Neil Borthwick of The French House in London’s Soho agrees that flouring meat is antiquated, but admits that he still makes daube de boeuf the old-fashioned way. “It’s just how I’ve always done it, though you have to be careful, because flour burns much more quickly than meat.” With other braises, however, Borthwick, like most professionals these days, thickens the sauce towards the end. That could take the form of a classic thickener, brown roux (equal quantities of flour and butter, melted together into a biscuity paste) or beurre manié (an uncooked mix of flour and softened butter). However, Borthwick, who was trained in the traditional Gallic school and has worked with the likes of Michel Bras, Gordon Ramsay and Angela Hartnett (or Mrs Neil Borthwick, as she is now), advises never to chuck it straight in. “Whisk in a ladle of the sauce first, then stir into the stewpot.”

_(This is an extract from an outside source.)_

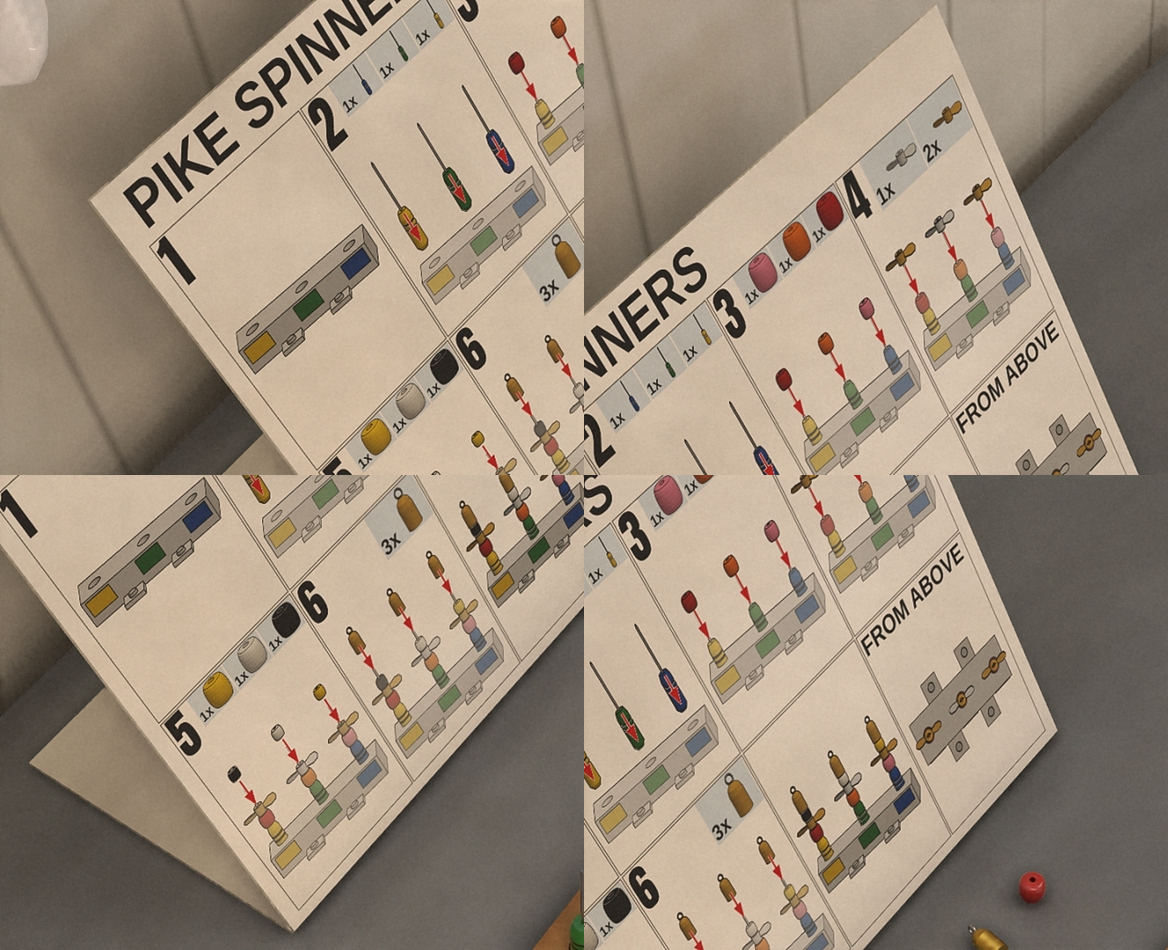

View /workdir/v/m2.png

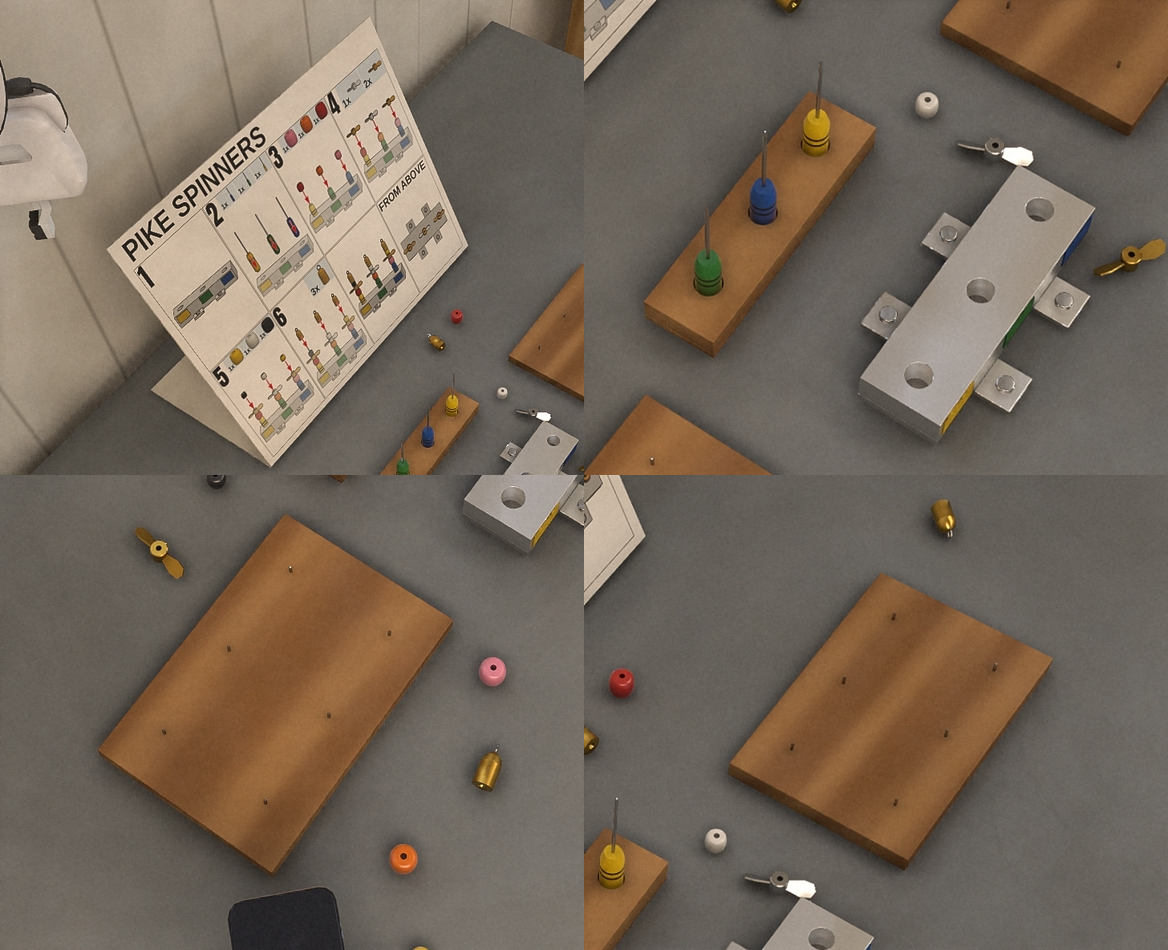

The French will argue about cooking until the cows come home, and in some quarters even the likes of beurre manié are seen as a bit cowboyish. Borthwick remembers one chef who kept “a five-litre tub of margarine mixed with flour under his work bench, which he’d then mix in a big stock pan with all the day’s leftover veg and trimmings to make a base sauce for just about everything. It was pure minging.”

These days, however, it’s “just common sense to have as many gluten-free dishes on your menu as possible”, so you could also thicken the sauce with cornflour, “although I find that a little gluey”, Borthwick adds. Instead, he prefers perhaps the simplest way of thickening a stew while at the same time keeping it gluten-free: “Take a couple of ladles of cooked veg out of the pot, blend smooth, then stir back in.” That’ll thicken up any sauce no end, and without altering its flavour in any way, either.